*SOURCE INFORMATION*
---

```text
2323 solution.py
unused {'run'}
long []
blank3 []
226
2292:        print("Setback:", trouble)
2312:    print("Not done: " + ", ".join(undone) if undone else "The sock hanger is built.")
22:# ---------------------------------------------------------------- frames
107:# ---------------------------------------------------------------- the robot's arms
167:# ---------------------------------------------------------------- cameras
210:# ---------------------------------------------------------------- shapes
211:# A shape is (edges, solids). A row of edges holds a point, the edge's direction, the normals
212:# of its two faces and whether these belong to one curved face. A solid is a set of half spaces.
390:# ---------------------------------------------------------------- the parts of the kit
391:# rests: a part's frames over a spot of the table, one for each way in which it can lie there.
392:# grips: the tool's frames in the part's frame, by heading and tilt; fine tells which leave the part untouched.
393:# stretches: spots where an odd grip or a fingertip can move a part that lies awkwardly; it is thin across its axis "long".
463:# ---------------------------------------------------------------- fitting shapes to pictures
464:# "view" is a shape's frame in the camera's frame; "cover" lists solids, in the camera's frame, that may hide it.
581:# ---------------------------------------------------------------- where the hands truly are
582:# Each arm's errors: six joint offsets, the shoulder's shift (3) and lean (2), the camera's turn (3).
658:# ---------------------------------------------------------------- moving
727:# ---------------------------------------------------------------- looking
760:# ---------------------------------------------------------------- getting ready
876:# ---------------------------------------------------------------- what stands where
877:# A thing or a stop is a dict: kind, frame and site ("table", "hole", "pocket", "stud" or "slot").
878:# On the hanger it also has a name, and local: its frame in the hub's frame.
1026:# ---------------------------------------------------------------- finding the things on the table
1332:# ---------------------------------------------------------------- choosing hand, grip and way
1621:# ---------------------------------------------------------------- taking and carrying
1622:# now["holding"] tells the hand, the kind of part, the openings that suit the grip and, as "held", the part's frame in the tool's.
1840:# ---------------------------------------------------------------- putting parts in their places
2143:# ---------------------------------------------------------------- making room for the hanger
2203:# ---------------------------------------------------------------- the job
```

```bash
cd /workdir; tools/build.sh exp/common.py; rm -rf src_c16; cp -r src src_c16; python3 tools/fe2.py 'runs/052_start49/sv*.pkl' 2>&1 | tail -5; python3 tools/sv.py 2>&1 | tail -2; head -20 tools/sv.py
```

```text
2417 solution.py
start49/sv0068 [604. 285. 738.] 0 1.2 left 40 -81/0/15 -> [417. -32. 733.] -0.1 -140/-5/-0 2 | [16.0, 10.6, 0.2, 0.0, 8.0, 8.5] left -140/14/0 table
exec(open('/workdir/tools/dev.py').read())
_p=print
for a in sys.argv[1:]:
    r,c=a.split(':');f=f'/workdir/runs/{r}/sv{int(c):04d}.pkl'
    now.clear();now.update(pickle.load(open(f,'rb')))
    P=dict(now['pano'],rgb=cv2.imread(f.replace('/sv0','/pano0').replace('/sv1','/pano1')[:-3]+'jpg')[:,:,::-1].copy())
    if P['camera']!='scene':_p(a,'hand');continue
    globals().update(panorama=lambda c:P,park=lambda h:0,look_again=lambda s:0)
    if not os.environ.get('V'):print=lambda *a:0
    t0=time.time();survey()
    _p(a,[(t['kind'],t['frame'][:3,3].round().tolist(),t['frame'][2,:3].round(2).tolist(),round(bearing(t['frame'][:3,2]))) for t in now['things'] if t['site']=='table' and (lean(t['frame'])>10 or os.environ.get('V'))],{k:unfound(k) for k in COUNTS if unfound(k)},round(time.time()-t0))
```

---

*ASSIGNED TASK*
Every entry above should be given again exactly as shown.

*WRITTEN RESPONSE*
```text
2323 solution.py
unused {'run'}
long []
blank3 []
226
2292:        print("Setback:", trouble)
2312:    print("Not done: " + ", ".join(undone) if undone else "The sock hanger is built.")
22:# ---------------------------------------------------------------- frames
107:# ---------------------------------------------------------------- the robot's arms
167:# ---------------------------------------------------------------- cameras
210:# ---------------------------------------------------------------- shapes
211:# A shape is (edges, solids). A row of edges holds a point, the edge's direction, the normals
212:# of its two faces and whether these belong to one curved face. A solid is a set of half spaces.
390:# ---------------------------------------------------------------- the parts of the kit
391:# rests: a part's frames over a spot of the table, one for each way in which it can lie there.
392:# grips: the tool's frames in the part's frame, by heading and tilt; fine tells which leave the part untouched.
393:# stretches: spots where an odd grip or a fingertip can move a part that lies awkwardly; it is thin across its axis "long".
463:# ---------------------------------------------------------------- fitting shapes to pictures
464:# "view" is a shape's frame in the camera's frame; "cover" lists solids, in the camera's frame, that may hide it.
581:# ---------------------------------------------------------------- where the hands truly are
582:# Each arm's errors: six joint offsets, the shoulder's shift (3) and lean (2), the camera's turn (3).
658:# ---------------------------------------------------------------- moving
727:# ---------------------------------------------------------------- looking
760:# ---------------------------------------------------------------- getting ready
876:# ---------------------------------------------------------------- what stands where
877:# A thing or a stop is a dict: kind, frame and site ("table", "hole", "pocket", "stud" or "slot").
878:# On the hanger it also has a name, and local: its frame in the hub's frame.
1026:# ---------------------------------------------------------------- finding the things on the table
1332:# ---------------------------------------------------------------- choosing hand, grip and way
1621:# ---------------------------------------------------------------- taking and carrying
1622:# now["holding"] tells the hand, the kind of part, the openings that suit the grip and, as "held", the part's frame in the tool's.
1840:# ---------------------------------------------------------------- putting parts in their places
2143:# ---------------------------------------------------------------- making room for the hanger
2203:# ---------------------------------------------------------------- the job
```

```bash
cd /workdir; tools/build.sh exp/common.py; rm -rf src_c16; cp -r src src_c16; python3 tools/fe2.py 'runs/052_start49/sv*.pkl' 2>&1 | tail -5; python3 tools/sv.py 2>&1 | tail -2; head -20 tools/sv.py
```

```text
2417 solution.py
start49/sv0068 [604. 285. 738.] 0 1.2 left 40 -81/0/15 -> [417. -32. 733.] -0.1 -140/-5/-0 2 | [16.0, 10.6, 0.2, 0.0, 8.0, 8.5] left -140/14/0 table
exec(open('/workdir/tools/dev.py').read())
_p=print
for a in sys.argv[1:]:
    r,c=a.split(':');f=f'/workdir/runs/{r}/sv{int(c):04d}.pkl'
    now.clear();now.update(pickle.load(open(f,'rb')))
    P=dict(now['pano'],rgb=cv2.imread(f.replace('/sv0','/pano0').replace('/sv1','/pano1')[:-3]+'jpg')[:,:,::-1].copy())
    if P['camera']!='scene':_p(a,'hand');continue
    globals().update(panorama=lambda c:P,park=lambda h:0,look_again=lambda s:0)
    if not os.environ.get('V'):print=lambda *a:0
    t0=time.time();survey()
    _p(a,[(t['kind'],t['frame'][:3,3].round().tolist(),t['frame'][2,:3].round(2).tolist(),round(bearing(t['frame'][:3,2]))) for t in now['things'] if t['site']=='table' and (lean(t['frame'])>10 or os.environ.get('V'))],{k:unfound(k) for k in COUNTS if unfound(k)},round(time.time()-t0))
```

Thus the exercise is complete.